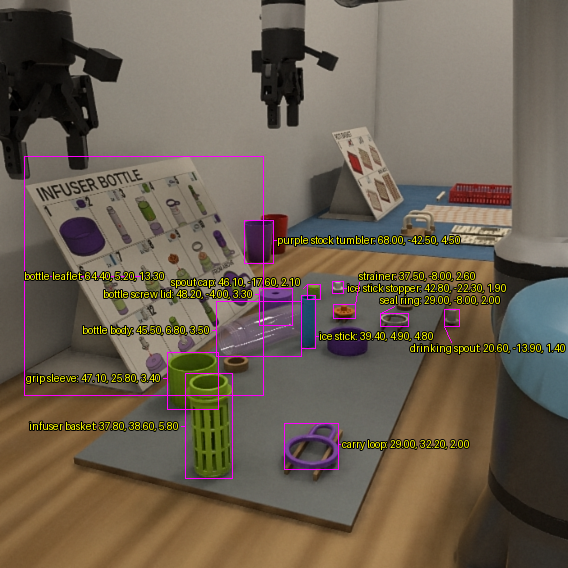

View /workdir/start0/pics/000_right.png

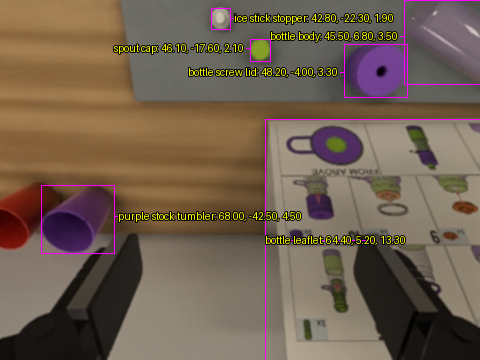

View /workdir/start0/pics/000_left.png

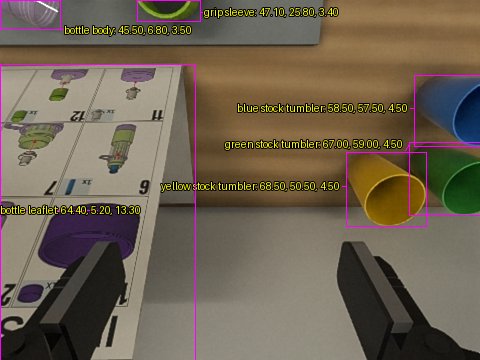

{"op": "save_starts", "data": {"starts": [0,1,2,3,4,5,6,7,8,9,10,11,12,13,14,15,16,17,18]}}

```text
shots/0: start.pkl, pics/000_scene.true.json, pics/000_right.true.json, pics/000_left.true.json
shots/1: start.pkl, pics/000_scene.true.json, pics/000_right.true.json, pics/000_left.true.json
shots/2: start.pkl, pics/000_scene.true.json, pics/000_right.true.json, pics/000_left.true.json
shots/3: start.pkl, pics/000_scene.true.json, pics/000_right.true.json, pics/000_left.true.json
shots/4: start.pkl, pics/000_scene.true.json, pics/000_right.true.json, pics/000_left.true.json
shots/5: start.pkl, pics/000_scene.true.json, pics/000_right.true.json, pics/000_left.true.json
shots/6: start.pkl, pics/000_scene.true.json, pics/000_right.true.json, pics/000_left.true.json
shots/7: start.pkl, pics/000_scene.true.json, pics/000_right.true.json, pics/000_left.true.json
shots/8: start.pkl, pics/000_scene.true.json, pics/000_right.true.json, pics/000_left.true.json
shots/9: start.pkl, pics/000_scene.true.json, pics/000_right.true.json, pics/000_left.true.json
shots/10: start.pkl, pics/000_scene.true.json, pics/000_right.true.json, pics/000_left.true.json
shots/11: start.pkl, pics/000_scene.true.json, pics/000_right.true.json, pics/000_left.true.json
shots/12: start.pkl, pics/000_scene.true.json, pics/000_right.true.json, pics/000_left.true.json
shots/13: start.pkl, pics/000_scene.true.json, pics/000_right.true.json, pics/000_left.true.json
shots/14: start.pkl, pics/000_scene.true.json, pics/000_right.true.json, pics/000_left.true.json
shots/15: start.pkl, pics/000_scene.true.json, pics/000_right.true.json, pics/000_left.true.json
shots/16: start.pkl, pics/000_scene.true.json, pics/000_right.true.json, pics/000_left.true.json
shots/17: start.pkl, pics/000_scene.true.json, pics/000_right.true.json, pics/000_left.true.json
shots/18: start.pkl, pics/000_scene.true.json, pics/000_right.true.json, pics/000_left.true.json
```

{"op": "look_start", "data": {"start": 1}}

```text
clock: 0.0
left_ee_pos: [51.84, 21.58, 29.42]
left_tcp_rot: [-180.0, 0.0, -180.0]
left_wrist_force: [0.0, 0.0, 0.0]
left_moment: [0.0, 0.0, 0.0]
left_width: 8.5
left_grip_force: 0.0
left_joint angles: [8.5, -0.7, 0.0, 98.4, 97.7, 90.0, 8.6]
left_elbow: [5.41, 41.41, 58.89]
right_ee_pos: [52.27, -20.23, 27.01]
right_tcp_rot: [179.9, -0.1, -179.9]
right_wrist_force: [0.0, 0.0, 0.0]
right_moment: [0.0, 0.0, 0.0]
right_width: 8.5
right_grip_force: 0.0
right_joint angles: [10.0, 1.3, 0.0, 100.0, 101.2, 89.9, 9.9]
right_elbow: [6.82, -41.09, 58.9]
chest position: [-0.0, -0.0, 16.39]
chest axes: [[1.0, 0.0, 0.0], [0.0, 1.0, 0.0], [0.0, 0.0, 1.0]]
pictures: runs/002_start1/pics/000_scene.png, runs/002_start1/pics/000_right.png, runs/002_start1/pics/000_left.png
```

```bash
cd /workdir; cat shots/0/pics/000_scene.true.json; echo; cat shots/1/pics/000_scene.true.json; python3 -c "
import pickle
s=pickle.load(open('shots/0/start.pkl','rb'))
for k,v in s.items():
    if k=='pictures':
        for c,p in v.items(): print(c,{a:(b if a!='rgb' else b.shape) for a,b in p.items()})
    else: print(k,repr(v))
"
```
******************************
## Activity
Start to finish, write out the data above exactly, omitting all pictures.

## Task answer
View /workdir/start0/pics/000_right.png


View /workdir/start0/pics/000_left.png


{"op": "save_starts", "data": {"starts": [0,1,2,3,4,5,6,7,8,9,10,11,12,13,14,15,16,17,18]}}

```text
shots/0: start.pkl, pics/000_scene.true.json, pics/000_right.true.json, pics/000_left.true.json
shots/1: start.pkl, pics/000_scene.true.json, pics/000_right.true.json, pics/000_left.true.json
shots/2: start.pkl, pics/000_scene.true.json, pics/000_right.true.json, pics/000_left.true.json
shots/3: start.pkl, pics/000_scene.true.json, pics/000_right.true.json, pics/000_left.true.json
shots/4: start.pkl, pics/000_scene.true.json, pics/000_right.true.json, pics/000_left.true.json
shots/5: start.pkl, pics/000_scene.true.json, pics/000_right.true.json, pics/000_left.true.json
shots/6: start.pkl, pics/000_scene.true.json, pics/000_right.true.json, pics/000_left.true.json
shots/7: start.pkl, pics/000_scene.true.json, pics/000_right.true.json, pics/000_left.true.json
shots/8: start.pkl, pics/000_scene.true.json, pics/000_right.true.json, pics/000_left.true.json
shots/9: start.pkl, pics/000_scene.true.json, pics/000_right.true.json, pics/000_left.true.json
shots/10: start.pkl, pics/000_scene.true.json, pics/000_right.true.json, pics/000_left.true.json
shots/11: start.pkl, pics/000_scene.true.json, pics/000_right.true.json, pics/000_left.true.json
shots/12: start.pkl, pics/000_scene.true.json, pics/000_right.true.json, pics/000_left.true.json
shots/13: start.pkl, pics/000_scene.true.json, pics/000_right.true.json, pics/000_left.true.json
shots/14: start.pkl, pics/000_scene.true.json, pics/000_right.true.json, pics/000_left.true.json
shots/15: start.pkl, pics/000_scene.true.json, pics/000_right.true.json, pics/000_left.true.json
shots/16: start.pkl, pics/000_scene.true.json, pics/000_right.true.json, pics/000_left.true.json
shots/17: start.pkl, pics/000_scene.true.json, pics/000_right.true.json, pics/000_left.true.json
shots/18: start.pkl, pics/000_scene.true.json, pics/000_right.true.json, pics/000_left.true.json
```

{"op": "look_start", "data": {"start": 1}}

```text
clock: 0.0
left_ee_pos: [51.84, 21.58, 29.42]
left_tcp_rot: [-180.0, 0.0, -180.0]
left_wrist_force: [0.0, 0.0, 0.0]
left_moment: [0.0, 0.0, 0.0]
left_width: 8.5
left_grip_force: 0.0
left_joint angles: [8.5, -0.7, 0.0, 98.4, 97.7, 90.0, 8.6]
left_elbow: [5.41, 41.41, 58.89]
right_ee_pos: [52.27, -20.23, 27.01]
right_tcp_rot: [179.9, -0.1, -179.9]
right_wrist_force: [0.0, 0.0, 0.0]
right_moment: [0.0, 0.0, 0.0]
right_width: 8.5
right_grip_force: 0.0
right_joint angles: [10.0, 1.3, 0.0, 100.0, 101.2, 89.9, 9.9]
right_elbow: [6.82, -41.09, 58.9]
chest position: [-0.0, -0.0, 16.39]
chest axes: [[1.0, 0.0, 0.0], [0.0, 1.0, 0.0], [0.0, 0.0, 1.0]]
pictures: runs/002_start1/pics/000_scene.png, runs/002_start1/pics/000_right.png, runs/002_start1/pics/000_left.png
```

```bash
cd /workdir; cat shots/0/pics/000_scene.true.json; echo; cat shots/1/pics/000_scene.true.json; python3 -c "
import pickle
s=pickle.load(open('shots/0/start.pkl','rb'))
for k,v in s.items():
    if k=='pictures':
        for c,p in v.items(): print(c,{a:(b if a!='rgb' else b.shape) for a,b in p.items()})
    else: print(k,repr(v))
"
```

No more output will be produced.